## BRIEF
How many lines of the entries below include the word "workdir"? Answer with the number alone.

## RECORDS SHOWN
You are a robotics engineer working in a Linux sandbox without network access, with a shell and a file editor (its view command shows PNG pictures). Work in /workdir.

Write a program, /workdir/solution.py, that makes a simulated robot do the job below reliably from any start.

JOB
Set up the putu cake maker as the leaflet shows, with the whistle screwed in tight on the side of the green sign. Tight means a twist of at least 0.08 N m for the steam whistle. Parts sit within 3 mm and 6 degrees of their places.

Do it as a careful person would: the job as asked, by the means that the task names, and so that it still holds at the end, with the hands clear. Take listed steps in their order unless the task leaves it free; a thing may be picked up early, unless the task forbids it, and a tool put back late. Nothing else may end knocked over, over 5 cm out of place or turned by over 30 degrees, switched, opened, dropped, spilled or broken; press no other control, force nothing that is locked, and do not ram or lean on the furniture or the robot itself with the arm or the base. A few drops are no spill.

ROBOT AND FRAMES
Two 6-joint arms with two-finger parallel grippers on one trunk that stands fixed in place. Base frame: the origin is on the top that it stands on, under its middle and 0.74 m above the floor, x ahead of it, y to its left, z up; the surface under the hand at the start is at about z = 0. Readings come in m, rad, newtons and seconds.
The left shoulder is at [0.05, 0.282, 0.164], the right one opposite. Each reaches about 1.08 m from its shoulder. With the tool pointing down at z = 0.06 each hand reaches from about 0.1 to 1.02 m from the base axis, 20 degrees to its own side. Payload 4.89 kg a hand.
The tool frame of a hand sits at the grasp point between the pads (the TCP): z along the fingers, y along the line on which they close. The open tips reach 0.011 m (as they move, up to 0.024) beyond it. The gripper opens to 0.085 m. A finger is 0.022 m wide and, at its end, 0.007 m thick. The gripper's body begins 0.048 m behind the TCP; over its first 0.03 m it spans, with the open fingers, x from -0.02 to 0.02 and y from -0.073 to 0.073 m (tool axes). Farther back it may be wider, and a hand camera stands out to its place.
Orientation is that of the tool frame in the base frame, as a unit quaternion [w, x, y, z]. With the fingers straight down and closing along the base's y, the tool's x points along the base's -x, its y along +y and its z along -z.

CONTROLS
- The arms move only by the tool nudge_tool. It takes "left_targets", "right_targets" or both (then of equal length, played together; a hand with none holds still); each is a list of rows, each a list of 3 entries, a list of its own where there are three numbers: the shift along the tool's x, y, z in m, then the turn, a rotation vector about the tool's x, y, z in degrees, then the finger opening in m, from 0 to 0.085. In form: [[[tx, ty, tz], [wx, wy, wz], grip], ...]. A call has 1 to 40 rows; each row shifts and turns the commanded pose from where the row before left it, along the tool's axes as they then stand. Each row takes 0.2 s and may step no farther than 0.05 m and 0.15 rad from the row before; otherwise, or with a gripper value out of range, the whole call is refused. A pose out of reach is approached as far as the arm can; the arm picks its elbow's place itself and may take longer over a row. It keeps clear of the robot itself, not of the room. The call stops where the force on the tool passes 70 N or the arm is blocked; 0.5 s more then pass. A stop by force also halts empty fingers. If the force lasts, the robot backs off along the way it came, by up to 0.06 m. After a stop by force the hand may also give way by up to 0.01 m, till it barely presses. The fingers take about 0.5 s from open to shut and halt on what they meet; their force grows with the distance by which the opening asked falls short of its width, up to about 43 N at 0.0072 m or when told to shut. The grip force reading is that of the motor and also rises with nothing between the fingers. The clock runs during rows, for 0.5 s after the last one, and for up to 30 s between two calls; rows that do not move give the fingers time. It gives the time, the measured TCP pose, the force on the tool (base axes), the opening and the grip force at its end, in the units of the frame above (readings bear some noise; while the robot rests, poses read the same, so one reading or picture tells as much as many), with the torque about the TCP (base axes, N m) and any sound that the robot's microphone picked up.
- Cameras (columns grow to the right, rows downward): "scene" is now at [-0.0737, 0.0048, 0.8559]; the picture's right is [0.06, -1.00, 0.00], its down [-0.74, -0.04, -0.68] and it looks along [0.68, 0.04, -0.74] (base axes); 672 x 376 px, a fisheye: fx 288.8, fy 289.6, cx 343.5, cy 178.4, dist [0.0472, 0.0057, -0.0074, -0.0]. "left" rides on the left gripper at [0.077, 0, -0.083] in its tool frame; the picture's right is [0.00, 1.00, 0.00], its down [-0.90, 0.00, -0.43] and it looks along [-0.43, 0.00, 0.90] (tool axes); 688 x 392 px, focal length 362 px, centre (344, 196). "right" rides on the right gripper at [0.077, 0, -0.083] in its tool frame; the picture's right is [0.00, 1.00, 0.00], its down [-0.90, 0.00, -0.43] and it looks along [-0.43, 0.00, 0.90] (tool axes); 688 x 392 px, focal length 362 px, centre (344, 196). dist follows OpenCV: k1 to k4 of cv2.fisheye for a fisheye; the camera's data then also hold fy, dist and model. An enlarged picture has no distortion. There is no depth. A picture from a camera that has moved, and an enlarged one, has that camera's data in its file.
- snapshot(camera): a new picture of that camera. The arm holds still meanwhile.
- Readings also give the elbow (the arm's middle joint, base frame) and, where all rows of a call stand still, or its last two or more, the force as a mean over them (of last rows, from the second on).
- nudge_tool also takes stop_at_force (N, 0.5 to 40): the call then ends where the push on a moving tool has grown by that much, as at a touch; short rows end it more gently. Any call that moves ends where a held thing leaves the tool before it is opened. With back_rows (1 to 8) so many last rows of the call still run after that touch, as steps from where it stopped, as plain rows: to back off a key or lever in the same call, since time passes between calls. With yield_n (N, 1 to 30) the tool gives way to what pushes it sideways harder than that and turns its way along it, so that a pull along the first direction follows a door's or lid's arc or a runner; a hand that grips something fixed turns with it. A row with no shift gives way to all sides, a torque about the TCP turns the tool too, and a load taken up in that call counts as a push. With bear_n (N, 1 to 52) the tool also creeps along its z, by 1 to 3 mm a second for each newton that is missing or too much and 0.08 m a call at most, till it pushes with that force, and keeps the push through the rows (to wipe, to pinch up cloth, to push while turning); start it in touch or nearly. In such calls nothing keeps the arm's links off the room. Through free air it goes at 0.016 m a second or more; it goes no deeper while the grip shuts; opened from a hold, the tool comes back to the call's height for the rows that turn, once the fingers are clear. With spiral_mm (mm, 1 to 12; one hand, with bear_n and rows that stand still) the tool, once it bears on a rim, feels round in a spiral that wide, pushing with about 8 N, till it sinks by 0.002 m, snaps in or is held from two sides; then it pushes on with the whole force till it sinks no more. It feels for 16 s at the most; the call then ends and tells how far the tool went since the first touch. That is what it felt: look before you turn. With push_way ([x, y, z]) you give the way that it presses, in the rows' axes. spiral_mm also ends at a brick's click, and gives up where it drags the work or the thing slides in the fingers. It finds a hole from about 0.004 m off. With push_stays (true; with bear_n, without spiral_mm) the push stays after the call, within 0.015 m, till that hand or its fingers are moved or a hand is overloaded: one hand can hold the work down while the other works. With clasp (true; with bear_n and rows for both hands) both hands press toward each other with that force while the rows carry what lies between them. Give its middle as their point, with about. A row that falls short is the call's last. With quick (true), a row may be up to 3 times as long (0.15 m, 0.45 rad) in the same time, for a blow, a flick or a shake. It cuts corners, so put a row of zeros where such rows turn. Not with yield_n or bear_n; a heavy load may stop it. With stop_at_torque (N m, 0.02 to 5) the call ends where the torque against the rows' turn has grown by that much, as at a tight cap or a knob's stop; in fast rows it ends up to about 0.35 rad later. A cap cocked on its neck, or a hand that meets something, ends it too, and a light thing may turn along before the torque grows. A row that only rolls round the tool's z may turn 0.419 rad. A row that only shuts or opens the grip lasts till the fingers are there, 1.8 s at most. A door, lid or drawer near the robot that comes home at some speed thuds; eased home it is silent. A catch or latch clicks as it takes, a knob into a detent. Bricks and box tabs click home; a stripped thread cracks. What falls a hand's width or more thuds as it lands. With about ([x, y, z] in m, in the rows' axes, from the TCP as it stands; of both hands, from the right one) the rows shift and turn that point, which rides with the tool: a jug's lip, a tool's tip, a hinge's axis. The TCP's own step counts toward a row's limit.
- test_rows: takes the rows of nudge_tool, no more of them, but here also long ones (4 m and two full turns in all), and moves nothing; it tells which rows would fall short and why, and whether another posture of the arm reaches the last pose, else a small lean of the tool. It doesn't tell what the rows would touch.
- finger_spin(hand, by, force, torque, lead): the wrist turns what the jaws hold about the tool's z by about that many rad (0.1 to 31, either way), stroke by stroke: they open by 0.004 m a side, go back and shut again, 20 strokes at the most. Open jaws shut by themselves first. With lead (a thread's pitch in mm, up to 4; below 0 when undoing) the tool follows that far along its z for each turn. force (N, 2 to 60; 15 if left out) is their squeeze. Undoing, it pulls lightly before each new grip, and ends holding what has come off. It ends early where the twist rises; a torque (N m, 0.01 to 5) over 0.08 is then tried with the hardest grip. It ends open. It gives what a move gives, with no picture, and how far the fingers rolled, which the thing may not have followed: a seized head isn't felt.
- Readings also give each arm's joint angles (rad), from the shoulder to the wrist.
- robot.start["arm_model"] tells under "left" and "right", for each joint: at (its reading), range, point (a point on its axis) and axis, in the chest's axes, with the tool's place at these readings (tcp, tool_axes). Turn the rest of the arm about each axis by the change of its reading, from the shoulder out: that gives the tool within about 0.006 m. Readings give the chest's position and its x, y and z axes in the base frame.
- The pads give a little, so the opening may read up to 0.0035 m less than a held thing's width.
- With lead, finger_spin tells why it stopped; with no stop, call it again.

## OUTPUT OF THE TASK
2